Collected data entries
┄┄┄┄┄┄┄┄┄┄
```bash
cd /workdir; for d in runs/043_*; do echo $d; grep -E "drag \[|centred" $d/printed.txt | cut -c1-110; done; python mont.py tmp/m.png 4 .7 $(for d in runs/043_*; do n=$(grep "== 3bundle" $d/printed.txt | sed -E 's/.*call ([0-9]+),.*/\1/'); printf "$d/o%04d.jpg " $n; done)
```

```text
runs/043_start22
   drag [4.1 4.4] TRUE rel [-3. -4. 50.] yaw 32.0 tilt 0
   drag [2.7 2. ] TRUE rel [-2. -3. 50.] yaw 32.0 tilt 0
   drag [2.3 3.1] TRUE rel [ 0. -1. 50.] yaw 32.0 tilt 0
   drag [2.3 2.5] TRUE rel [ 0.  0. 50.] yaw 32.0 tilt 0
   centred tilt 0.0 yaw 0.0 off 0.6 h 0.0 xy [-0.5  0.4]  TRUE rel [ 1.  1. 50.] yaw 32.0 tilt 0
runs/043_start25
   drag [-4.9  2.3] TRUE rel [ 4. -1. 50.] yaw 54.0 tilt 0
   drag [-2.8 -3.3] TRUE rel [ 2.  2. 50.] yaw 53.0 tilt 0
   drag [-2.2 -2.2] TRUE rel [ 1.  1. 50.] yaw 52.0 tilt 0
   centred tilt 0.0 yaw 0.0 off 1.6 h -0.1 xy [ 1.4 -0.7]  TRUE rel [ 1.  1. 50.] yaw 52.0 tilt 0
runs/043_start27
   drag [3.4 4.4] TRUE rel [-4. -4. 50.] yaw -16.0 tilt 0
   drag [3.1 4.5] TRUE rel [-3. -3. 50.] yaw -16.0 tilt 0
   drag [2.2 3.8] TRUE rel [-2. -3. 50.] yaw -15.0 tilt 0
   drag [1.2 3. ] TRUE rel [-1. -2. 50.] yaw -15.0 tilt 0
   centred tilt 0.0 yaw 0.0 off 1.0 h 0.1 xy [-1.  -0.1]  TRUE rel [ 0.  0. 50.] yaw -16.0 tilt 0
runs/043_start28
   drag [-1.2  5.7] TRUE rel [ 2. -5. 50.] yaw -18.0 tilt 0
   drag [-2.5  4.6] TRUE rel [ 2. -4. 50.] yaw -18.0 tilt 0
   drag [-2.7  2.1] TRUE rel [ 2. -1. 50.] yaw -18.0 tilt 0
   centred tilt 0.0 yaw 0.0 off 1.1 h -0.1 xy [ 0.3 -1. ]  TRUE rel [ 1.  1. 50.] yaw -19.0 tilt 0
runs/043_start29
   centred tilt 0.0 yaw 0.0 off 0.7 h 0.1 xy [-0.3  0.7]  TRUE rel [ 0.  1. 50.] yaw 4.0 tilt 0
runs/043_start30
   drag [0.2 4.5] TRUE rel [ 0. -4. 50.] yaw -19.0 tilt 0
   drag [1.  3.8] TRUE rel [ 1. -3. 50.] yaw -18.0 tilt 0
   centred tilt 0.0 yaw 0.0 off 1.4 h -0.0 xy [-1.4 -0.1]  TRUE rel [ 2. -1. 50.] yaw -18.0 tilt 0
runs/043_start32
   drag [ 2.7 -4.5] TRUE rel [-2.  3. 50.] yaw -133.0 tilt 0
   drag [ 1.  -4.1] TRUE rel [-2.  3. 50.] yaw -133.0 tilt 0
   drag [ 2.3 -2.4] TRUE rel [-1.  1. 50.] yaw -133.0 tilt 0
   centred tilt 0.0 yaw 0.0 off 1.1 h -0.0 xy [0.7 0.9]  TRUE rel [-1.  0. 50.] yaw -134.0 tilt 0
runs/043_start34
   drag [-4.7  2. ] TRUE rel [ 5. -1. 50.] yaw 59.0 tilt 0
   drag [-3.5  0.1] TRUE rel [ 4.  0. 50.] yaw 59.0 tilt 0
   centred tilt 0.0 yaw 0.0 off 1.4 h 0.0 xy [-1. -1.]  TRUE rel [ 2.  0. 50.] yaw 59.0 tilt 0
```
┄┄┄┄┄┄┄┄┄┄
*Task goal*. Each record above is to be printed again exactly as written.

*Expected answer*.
```bash
cd /workdir; for d in runs/043_*; do echo $d; grep -E "drag \[|centred" $d/printed.txt | cut -c1-110; done; python mont.py tmp/m.png 4 .7 $(for d in runs/043_*; do n=$(grep "== 3bundle" $d/printed.txt | sed -E 's/.*call ([0-9]+),.*/\1/'); printf "$d/o%04d.jpg " $n; done)
```

```text
runs/043_start22
   drag [4.1 4.4] TRUE rel [-3. -4. 50.] yaw 32.0 tilt 0
   drag [2.7 2. ] TRUE rel [-2. -3. 50.] yaw 32.0 tilt 0
   drag [2.3 3.1] TRUE rel [ 0. -1. 50.] yaw 32.0 tilt 0
   drag [2.3 2.5] TRUE rel [ 0.  0. 50.] yaw 32.0 tilt 0
   centred tilt 0.0 yaw 0.0 off 0.6 h 0.0 xy [-0.5  0.4]  TRUE rel [ 1.  1. 50.] yaw 32.0 tilt 0
runs/043_start25
   drag [-4.9  2.3] TRUE rel [ 4. -1. 50.] yaw 54.0 tilt 0
   drag [-2.8 -3.3] TRUE rel [ 2.  2. 50.] yaw 53.0 tilt 0
   drag [-2.2 -2.2] TRUE rel [ 1.  1. 50.] yaw 52.0 tilt 0
   centred tilt 0.0 yaw 0.0 off 1.6 h -0.1 xy [ 1.4 -0.7]  TRUE rel [ 1.  1. 50.] yaw 52.0 tilt 0
runs/043_start27
   drag [3.4 4.4] TRUE rel [-4. -4. 50.] yaw -16.0 tilt 0
   drag [3.1 4.5] TRUE rel [-3. -3. 50.] yaw -16.0 tilt 0
   drag [2.2 3.8] TRUE rel [-2. -3. 50.] yaw -15.0 tilt 0
   drag [1.2 3. ] TRUE rel [-1. -2. 50.] yaw -15.0 tilt 0
   centred tilt 0.0 yaw 0.0 off 1.0 h 0.1 xy [-1.  -0.1]  TRUE rel [ 0.  0. 50.] yaw -16.0 tilt 0
runs/043_start28
   drag [-1.2  5.7] TRUE rel [ 2. -5. 50.] yaw -18.0 tilt 0
   drag [-2.5  4.6] TRUE rel [ 2. -4. 50.] yaw -18.0 tilt 0
   drag [-2.7  2.1] TRUE rel [ 2. -1. 50.] yaw -18.0 tilt 0
   centred tilt 0.0 yaw 0.0 off 1.1 h -0.1 xy [ 0.3 -1. ]  TRUE rel [ 1.  1. 50.] yaw -19.0 tilt 0
runs/043_start29
   centred tilt 0.0 yaw 0.0 off 0.7 h 0.1 xy [-0.3  0.7]  TRUE rel [ 0.  1. 50.] yaw 4.0 tilt 0
runs/043_start30
   drag [0.2 4.5] TRUE rel [ 0. -4. 50.] yaw -19.0 tilt 0
   drag [1.  3.8] TRUE rel [ 1. -3. 50.] yaw -18.0 tilt 0
   centred tilt 0.0 yaw 0.0 off 1.4 h -0.0 xy [-1.4 -0.1]  TRUE rel [ 2. -1. 50.] yaw -18.0 tilt 0
runs/043_start32
   drag [ 2.7 -4.5] TRUE rel [-2.  3. 50.] yaw -133.0 tilt 0
   drag [ 1.  -4.1] TRUE rel [-2.  3. 50.] yaw -133.0 tilt 0
   drag [ 2.3 -2.4] TRUE rel [-1.  1. 50.] yaw -133.0 tilt 0
   centred tilt 0.0 yaw 0.0 off 1.1 h -0.0 xy [0.7 0.9]  TRUE rel [-1.  0. 50.] yaw -134.0 tilt 0
runs/043_start34
   drag [-4.7  2. ] TRUE rel [ 5. -1. 50.] yaw 59.0 tilt 0
   drag [-3.5  0.1] TRUE rel [ 4.  0. 50.] yaw 59.0 tilt 0
   centred tilt 0.0 yaw 0.0 off 1.4 h 0.0 xy [-1. -1.]  TRUE rel [ 2.  0. 50.] yaw 59.0 tilt 0
```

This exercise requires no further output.